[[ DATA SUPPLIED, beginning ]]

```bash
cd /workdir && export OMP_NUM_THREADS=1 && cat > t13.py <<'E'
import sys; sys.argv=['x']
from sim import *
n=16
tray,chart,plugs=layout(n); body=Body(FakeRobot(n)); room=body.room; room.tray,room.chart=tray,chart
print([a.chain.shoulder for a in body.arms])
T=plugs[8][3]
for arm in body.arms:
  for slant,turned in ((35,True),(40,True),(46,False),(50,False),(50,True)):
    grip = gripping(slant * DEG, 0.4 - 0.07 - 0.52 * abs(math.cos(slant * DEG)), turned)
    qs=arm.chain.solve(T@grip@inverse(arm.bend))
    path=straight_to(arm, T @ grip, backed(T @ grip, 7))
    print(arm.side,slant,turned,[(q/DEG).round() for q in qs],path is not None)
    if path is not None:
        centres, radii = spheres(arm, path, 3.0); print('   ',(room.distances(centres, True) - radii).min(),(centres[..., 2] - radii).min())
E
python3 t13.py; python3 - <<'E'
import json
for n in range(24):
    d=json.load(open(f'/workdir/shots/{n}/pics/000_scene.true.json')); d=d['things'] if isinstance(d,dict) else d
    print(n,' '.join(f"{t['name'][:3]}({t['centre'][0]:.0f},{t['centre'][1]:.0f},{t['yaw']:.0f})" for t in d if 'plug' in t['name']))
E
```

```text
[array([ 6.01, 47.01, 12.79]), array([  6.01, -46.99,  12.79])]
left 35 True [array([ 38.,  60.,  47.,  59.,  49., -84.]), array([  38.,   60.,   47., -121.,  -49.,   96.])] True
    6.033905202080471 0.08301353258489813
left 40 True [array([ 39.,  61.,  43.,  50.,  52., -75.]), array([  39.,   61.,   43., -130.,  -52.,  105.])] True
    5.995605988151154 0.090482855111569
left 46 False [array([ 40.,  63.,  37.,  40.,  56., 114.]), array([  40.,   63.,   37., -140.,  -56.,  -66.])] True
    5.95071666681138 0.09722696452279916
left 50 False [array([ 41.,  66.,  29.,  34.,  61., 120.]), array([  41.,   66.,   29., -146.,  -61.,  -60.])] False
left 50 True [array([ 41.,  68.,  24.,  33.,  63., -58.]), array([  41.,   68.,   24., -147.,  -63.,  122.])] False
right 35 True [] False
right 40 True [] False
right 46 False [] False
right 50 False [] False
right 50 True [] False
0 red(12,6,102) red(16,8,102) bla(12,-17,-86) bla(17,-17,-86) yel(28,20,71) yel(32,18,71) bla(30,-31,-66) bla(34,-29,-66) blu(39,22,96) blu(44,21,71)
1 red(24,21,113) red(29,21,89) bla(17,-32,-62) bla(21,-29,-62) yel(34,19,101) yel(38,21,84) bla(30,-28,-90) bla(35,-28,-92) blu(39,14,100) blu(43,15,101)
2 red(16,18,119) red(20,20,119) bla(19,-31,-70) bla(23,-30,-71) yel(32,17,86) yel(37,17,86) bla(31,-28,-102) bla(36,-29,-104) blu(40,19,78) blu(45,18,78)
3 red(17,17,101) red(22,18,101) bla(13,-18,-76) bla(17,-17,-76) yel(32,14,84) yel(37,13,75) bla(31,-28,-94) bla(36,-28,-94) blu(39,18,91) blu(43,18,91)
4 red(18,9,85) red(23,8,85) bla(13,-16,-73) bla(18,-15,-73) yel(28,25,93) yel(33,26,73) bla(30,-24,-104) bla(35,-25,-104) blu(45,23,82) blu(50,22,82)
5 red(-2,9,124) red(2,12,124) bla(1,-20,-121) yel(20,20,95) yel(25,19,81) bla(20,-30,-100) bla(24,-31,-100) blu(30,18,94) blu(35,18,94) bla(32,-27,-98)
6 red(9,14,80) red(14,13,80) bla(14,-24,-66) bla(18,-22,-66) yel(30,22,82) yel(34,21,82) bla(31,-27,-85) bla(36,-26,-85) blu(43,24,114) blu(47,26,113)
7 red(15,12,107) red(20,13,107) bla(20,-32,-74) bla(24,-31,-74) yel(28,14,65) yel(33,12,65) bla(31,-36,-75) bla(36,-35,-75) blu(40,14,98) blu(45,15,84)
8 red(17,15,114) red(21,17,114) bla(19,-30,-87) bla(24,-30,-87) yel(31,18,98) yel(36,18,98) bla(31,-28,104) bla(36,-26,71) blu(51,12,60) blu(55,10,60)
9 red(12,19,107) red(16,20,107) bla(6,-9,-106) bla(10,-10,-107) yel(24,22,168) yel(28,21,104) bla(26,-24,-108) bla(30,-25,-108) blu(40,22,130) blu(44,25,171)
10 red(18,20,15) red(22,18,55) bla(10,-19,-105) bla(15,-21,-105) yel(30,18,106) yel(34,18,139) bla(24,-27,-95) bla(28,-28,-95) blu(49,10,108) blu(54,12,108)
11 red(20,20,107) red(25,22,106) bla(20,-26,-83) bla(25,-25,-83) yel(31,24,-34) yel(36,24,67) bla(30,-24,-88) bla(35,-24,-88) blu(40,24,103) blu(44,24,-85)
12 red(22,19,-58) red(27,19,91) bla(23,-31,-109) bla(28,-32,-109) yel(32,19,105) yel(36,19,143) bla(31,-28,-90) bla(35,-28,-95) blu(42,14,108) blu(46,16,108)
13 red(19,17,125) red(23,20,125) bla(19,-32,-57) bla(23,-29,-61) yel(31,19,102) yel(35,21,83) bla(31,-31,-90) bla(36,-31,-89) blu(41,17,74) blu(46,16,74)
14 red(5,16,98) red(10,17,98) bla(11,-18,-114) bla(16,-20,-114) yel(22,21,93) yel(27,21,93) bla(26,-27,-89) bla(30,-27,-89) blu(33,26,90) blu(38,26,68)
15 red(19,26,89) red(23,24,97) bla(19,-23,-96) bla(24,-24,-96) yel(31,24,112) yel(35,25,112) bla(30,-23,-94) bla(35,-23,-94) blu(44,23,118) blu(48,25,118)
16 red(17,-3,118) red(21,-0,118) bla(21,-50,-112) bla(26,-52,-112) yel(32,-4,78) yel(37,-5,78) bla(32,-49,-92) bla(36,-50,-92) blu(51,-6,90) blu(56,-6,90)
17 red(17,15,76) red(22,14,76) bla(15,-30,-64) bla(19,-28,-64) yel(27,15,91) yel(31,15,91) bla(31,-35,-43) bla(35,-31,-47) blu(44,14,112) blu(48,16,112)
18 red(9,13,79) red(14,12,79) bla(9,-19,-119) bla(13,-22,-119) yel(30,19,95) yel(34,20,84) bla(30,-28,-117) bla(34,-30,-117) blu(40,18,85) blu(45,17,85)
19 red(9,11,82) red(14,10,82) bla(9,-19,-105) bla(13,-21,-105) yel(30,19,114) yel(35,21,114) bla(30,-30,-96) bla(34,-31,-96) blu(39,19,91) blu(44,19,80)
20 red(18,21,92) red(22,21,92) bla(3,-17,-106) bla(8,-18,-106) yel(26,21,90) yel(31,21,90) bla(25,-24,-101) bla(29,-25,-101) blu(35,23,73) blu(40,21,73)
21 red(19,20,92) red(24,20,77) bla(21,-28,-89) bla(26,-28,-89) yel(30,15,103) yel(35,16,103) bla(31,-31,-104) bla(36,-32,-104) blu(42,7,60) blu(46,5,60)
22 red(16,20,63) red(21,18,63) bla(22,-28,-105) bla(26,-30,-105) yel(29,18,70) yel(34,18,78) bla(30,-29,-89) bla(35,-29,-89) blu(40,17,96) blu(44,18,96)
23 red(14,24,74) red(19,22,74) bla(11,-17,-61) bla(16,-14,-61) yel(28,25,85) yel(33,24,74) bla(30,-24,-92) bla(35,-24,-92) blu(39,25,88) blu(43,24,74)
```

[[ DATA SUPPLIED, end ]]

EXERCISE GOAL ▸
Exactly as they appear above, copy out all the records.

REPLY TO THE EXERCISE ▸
```bash
cd /workdir && export OMP_NUM_THREADS=1 && cat > t13.py <<'E'
import sys; sys.argv=['x']
from sim import *
n=16
tray,chart,plugs=layout(n); body=Body(FakeRobot(n)); room=body.room; room.tray,room.chart=tray,chart
print([a.chain.shoulder for a in body.arms])
T=plugs[8][3]
for arm in body.arms:
  for slant,turned in ((35,True),(40,True),(46,False),(50,False),(50,True)):
    grip = gripping(slant * DEG, 0.4 - 0.07 - 0.52 * abs(math.cos(slant * DEG)), turned)
    qs=arm.chain.solve(T@grip@inverse(arm.bend))
    path=straight_to(arm, T @ grip, backed(T @ grip, 7))
    print(arm.side,slant,turned,[(q/DEG).round() for q in qs],path is not None)
    if path is not None:
        centres, radii = spheres(arm, path, 3.0); print('   ',(room.distances(centres, True) - radii).min(),(centres[..., 2] - radii).min())
E
python3 t13.py; python3 - <<'E'
import json
for n in range(24):
    d=json.load(open(f'/workdir/shots/{n}/pics/000_scene.true.json')); d=d['things'] if isinstance(d,dict) else d
    print(n,' '.join(f"{t['name'][:3]}({t['centre'][0]:.0f},{t['centre'][1]:.0f},{t['yaw']:.0f})" for t in d if 'plug' in t['name']))
E
```

```text
[array([ 6.01, 47.01, 12.79]), array([  6.01, -46.99,  12.79])]
left 35 True [array([ 38.,  60.,  47.,  59.,  49., -84.]), array([  38.,   60.,   47., -121.,  -49.,   96.])] True
    6.033905202080471 0.08301353258489813
left 40 True [array([ 39.,  61.,  43.,  50.,  52., -75.]), array([  39.,   61.,   43., -130.,  -52.,  105.])] True
    5.995605988151154 0.090482855111569
left 46 False [array([ 40.,  63.,  37.,  40.,  56., 114.]), array([  40.,   63.,   37., -140.,  -56.,  -66.])] True
    5.95071666681138 0.09722696452279916
left 50 False [array([ 41.,  66.,  29.,  34.,  61., 120.]), array([  41.,   66.,   29., -146.,  -61.,  -60.])] False
left 50 True [array([ 41.,  68.,  24.,  33.,  63., -58.]), array([  41.,   68.,   24., -147.,  -63.,  122.])] False
right 35 True [] False
right 40 True [] False
right 46 False [] False
right 50 False [] False
right 50 True [] False
0 red(12,6,102) red(16,8,102) bla(12,-17,-86) bla(17,-17,-86) yel(28,20,71) yel(32,18,71) bla(30,-31,-66) bla(34,-29,-66) blu(39,22,96) blu(44,21,71)
1 red(24,21,113) red(29,21,89) bla(17,-32,-62) bla(21,-29,-62) yel(34,19,101) yel(38,21,84) bla(30,-28,-90) bla(35,-28,-92) blu(39,14,100) blu(43,15,101)
2 red(16,18,119) red(20,20,119) bla(19,-31,-70) bla(23,-30,-71) yel(32,17,86) yel(37,17,86) bla(31,-28,-102) bla(36,-29,-104) blu(40,19,78) blu(45,18,78)
3 red(17,17,101) red(22,18,101) bla(13,-18,-76) bla(17,-17,-76) yel(32,14,84) yel(37,13,75) bla(31,-28,-94) bla(36,-28,-94) blu(39,18,91) blu(43,18,91)
4 red(18,9,85) red(23,8,85) bla(13,-16,-73) bla(18,-15,-73) yel(28,25,93) yel(33,26,73) bla(30,-24,-104) bla(35,-25,-104) blu(45,23,82) blu(50,22,82)
5 red(-2,9,124) red(2,12,124) bla(1,-20,-121) yel(20,20,95) yel(25,19,81) bla(20,-30,-100) bla(24,-31,-100) blu(30,18,94) blu(35,18,94) bla(32,-27,-98)
6 red(9,14,80) red(14,13,80) bla(14,-24,-66) bla(18,-22,-66) yel(30,22,82) yel(34,21,82) bla(31,-27,-85) bla(36,-26,-85) blu(43,24,114) blu(47,26,113)
7 red(15,12,107) red(20,13,107) bla(20,-32,-74) bla(24,-31,-74) yel(28,14,65) yel(33,12,65) bla(31,-36,-75) bla(36,-35,-75) blu(40,14,98) blu(45,15,84)
8 red(17,15,114) red(21,17,114) bla(19,-30,-87) bla(24,-30,-87) yel(31,18,98) yel(36,18,98) bla(31,-28,104) bla(36,-26,71) blu(51,12,60) blu(55,10,60)
9 red(12,19,107) red(16,20,107) bla(6,-9,-106) bla(10,-10,-107) yel(24,22,168) yel(28,21,104) bla(26,-24,-108) bla(30,-25,-108) blu(40,22,130) blu(44,25,171)
10 red(18,20,15) red(22,18,55) bla(10,-19,-105) bla(15,-21,-105) yel(30,18,106) yel(34,18,139) bla(24,-27,-95) bla(28,-28,-95) blu(49,10,108) blu(54,12,108)
11 red(20,20,107) red(25,22,106) bla(20,-26,-83) bla(25,-25,-83) yel(31,24,-34) yel(36,24,67) bla(30,-24,-88) bla(35,-24,-88) blu(40,24,103) blu(44,24,-85)
12 red(22,19,-58) red(27,19,91) bla(23,-31,-109) bla(28,-32,-109) yel(32,19,105) yel(36,19,143) bla(31,-28,-90) bla(35,-28,-95) blu(42,14,108) blu(46,16,108)
13 red(19,17,125) red(23,20,125) bla(19,-32,-57) bla(23,-29,-61) yel(31,19,102) yel(35,21,83) bla(31,-31,-90) bla(36,-31,-89) blu(41,17,74) blu(46,16,74)
14 red(5,16,98) red(10,17,98) bla(11,-18,-114) bla(16,-20,-114) yel(22,21,93) yel(27,21,93) bla(26,-27,-89) bla(30,-27,-89) blu(33,26,90) blu(38,26,68)
15 red(19,26,89) red(23,24,97) bla(19,-23,-96) bla(24,-24,-96) yel(31,24,112) yel(35,25,112) bla(30,-23,-94) bla(35,-23,-94) blu(44,23,118) blu(48,25,118)
16 red(17,-3,118) red(21,-0,118) bla(21,-50,-112) bla(26,-52,-112) yel(32,-4,78) yel(37,-5,78) bla(32,-49,-92) bla(36,-50,-92) blu(51,-6,90) blu(56,-6,90)
17 red(17,15,76) red(22,14,76) bla(15,-30,-64) bla(19,-28,-64) yel(27,15,91) yel(31,15,91) bla(31,-35,-43) bla(35,-31,-47) blu(44,14,112) blu(48,16,112)
18 red(9,13,79) red(14,12,79) bla(9,-19,-119) bla(13,-22,-119) yel(30,19,95) yel(34,20,84) bla(30,-28,-117) bla(34,-30,-117) blu(40,18,85) blu(45,17,85)
19 red(9,11,82) red(14,10,82) bla(9,-19,-105) bla(13,-21,-105) yel(30,19,114) yel(35,21,114) bla(30,-30,-96) bla(34,-31,-96) blu(39,19,91) blu(44,19,80)
20 red(18,21,92) red(22,21,92) bla(3,-17,-106) bla(8,-18,-106) yel(26,21,90) yel(31,21,90) bla(25,-24,-101) bla(29,-25,-101) blu(35,23,73) blu(40,21,73)
21 red(19,20,92) red(24,20,77) bla(21,-28,-89) bla(26,-28,-89) yel(30,15,103) yel(35,16,103) bla(31,-31,-104) bla(36,-32,-104) blu(42,7,60) blu(46,5,60)
22 red(16,20,63) red(21,18,63) bla(22,-28,-105) bla(26,-30,-105) yel(29,18,70) yel(34,18,78) bla(30,-29,-89) bla(35,-29,-89) blu(40,17,96) blu(44,18,96)
23 red(14,24,74) red(19,22,74) bla(11,-17,-61) bla(16,-14,-61) yel(28,25,85) yel(33,24,74) bla(30,-24,-92) bla(35,-24,-92) blu(39,25,88) blu(43,24,74)
```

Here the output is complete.